Things just work better and I don’t want to keep fiddling with little things breaking here and there. I’ve tried several of the native app solutions for Gmail ( Kiwi, Boxy, Mailplane) and even Gmail in its own Unite window, but always come back to just using Chrome. Time will tell if it has staying power in terms of support and features. It’s pretty cool and works pretty well so far. Though I am trying out a new one, Flash by HelpNinja, that’s supposed to make Gmail like Superhuman (more on that later). They’re all…fine… but all feel like javascript hacks. I should be able to see the contact card and the last few messages I’ve exchanged with a person when I’m emailing with them.Īs for Gmail, I use a variety of add-ins: Copper (for our CRM), Asana (Tasks), Grammarly (for grammar) and a few other minor ones. Interestingly enough, there’s almost no great integration with your contacts, plugins or native, which is something, I don’t know, that could be valuable when you’re emailing those very people.

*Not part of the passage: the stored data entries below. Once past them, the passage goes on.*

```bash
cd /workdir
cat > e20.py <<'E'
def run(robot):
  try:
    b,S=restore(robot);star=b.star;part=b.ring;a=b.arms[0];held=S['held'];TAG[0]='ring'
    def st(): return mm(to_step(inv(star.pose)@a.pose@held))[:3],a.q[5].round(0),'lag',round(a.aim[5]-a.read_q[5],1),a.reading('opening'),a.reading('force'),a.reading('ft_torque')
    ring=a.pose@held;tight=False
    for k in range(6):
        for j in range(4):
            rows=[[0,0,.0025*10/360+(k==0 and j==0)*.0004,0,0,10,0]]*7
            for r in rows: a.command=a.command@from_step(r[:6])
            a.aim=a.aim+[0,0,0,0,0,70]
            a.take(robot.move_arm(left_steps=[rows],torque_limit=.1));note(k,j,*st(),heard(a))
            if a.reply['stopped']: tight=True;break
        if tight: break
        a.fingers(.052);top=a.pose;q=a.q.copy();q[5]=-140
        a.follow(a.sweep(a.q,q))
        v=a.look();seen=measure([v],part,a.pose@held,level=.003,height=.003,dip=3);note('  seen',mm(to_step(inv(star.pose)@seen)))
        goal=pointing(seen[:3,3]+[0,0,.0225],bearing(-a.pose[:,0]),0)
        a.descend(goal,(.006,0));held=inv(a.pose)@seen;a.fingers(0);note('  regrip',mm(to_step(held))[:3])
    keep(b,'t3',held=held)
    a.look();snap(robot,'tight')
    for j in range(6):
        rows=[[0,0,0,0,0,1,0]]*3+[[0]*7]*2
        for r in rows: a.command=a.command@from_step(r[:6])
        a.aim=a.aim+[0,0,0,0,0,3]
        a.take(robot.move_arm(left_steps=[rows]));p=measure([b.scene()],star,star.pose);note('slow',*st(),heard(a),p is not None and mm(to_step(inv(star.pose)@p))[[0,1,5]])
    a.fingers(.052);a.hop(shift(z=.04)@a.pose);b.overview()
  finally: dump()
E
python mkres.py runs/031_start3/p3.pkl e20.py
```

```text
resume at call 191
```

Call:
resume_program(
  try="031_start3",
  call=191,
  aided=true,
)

#KIWI VS MAILPLANE INSTALL#

◼️If you really want to freak people out, install QuoteFix It’s been a while, so maybe time to give them another look. ◼️ MailButler used to be a great plugin, but then they went all enterprise-y and subscription-based, but couldn’t quite pull off the transition. ◼️ LetterOpener means you can open the pesky winmail.dat files that pop up

#KIWI VS MAILPLANE SOFTWARE#

◼️ SpamSieve by C-Command Software brings Gmail levels of spam filtering to your desktop ◼️The suite from SmallCubed (MailTags and Mail Act-On especially) are great Apple has slowly been killing those off AND making the app unstable and worse, which is just an amazing feat. It used to have a ton of cool add-ons and tweaks you could make to it.

#KIWI VS MAILPLANE FULL#

It’s just easier to type things out with a full keyboard.

kiwi vs mailplane

I do most of my writing and responding on the desktop.

#KIWI VS MAILPLANE ARCHIVE#

So as a result, I read, process and archive very independently between personal and work. However, it’s actually nice not having everything all lumped into one inbox. I used to have them both in Mail.app, but Gmail doesn’t work that well in Mail.app. On my desktop, I use two email clients: Gmail in Chrome for my work email and Mail.app for my personal email. I can definitely admit that it’s a wheel spinning time suck and I’m vastly more efficient when I have a limited amount of time to run through it then when I pop in and out 5-10 mins at a time. I also check my email way too often during the day and have been really trying to check it at scheduled intervals. I get anxiety when I see people’s inboxes with thousands or tens of thousands of messages in them. That said, I keep things under a 100 total. Everything is either in my inbox or archived. Then search started to be really good and I gave up trying to file them. I used to meticulously file my emails away according to various geeky dimensions, but I gave up after I lost all my work one time. I just try and keep things mildly out of control instead of totally out of control. It used to be so easy (h/t The Streets) to achieve before I had kids.